Enquanto existiu, serviu de inspiração para quem estava do lado de fora. “A luta do futebol negro por igualdade e autonomia em relação aos brancos é espinha dorsal da história do esporte e da política sul-africana”, diz o historiador Alegi. Convém lembrar, contudo, que as autoridades sul-africanas autorizavam o crescimento da federação de futebol dos negros – em oposição à outra, alva – porque acreditava ser uma válvula de escape social. Perderam o controle, porque até mesmo os brancos começaram a se interessar pela bola redonda. “O futebol foi introduzido na África pela Coroa Britânica como se fosse a chegada da civilização aos selvagens”, afirma Alegi. “Com o tempo, o jogo virou”.
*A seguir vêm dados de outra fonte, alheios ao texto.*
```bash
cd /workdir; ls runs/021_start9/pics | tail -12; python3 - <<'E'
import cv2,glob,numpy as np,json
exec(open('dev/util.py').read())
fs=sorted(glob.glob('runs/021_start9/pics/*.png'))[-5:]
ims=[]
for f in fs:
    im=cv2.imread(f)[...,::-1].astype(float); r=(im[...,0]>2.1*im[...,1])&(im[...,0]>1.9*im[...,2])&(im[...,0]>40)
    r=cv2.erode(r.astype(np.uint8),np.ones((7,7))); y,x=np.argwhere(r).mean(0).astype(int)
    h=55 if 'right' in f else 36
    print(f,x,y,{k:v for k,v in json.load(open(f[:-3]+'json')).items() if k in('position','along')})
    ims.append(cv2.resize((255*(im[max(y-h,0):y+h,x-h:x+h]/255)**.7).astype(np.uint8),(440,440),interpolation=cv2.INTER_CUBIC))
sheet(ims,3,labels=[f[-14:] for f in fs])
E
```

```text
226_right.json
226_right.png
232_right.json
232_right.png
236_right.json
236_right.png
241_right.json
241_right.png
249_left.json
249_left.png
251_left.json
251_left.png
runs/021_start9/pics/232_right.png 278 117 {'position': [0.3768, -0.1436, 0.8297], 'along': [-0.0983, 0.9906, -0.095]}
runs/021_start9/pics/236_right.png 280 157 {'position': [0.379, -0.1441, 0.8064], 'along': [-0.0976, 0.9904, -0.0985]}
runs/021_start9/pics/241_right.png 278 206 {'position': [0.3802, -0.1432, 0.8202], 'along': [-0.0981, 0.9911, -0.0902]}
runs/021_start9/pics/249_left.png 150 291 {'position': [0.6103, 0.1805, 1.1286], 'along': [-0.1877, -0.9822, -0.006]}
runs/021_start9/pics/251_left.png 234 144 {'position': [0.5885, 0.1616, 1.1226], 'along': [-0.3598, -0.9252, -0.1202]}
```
Joseph 'Banks' Sethlodi Joseph “Banks” Sethlodi – E o futebol virou política, tradução de um anseio popular – embora, é natural, como reflexo da sociedade, houvesse também entre as agremiações negras escândalos, jogos arranjados, cartolagem do pior nível, ela que decididamente não escolhe cor de pele. O esporte de Pelé – antes até que o Congresso Nacional Africano e a inteligência de Mandela – conseguiu furar alguns bloqueios impostos pelo apartheid. Em 1975, no auge do regime, deu-se uma partida hoje historicamente fundamental. Enfrentaram-se o Hellenic da Cidade do Cabo (brancos) e o Kaizer Chiefs (negros) pelo troféu da Copa dos Campeões Chevrolet. Era a primeira vez que disputavam um torneio, até então as ligas não se misturavam. O Hellenic ganhou o jogo inicial por 3 a 1. Na volta, em Johannesburgo, perdeu por 2 a 1 mas ficou com o título. Houve muita festa em Soweto apesar da derrota na soma das partidas, em decorrência do saldo de gols. “Fomos celebrados como heróis”, diz Joseph “Banks” Sethlodi, goleiro do Kaizer Chiefs, como antecipa o apelido, hoje um dos “lendários” do clube, que naquele mesmo ano contrataria Jairzinho, o furacão da Copa de 1970. “Tenho o orgulho de dizer que a Copa do Mundo de 2010 pode ter nascido lá atrás, com equipes como a nossa, de um tempo em que éramos considerados seres inferiores”, diz Banks-Sethlodi, firme e forte em seus 65 anos. “Fomos pioneiros”.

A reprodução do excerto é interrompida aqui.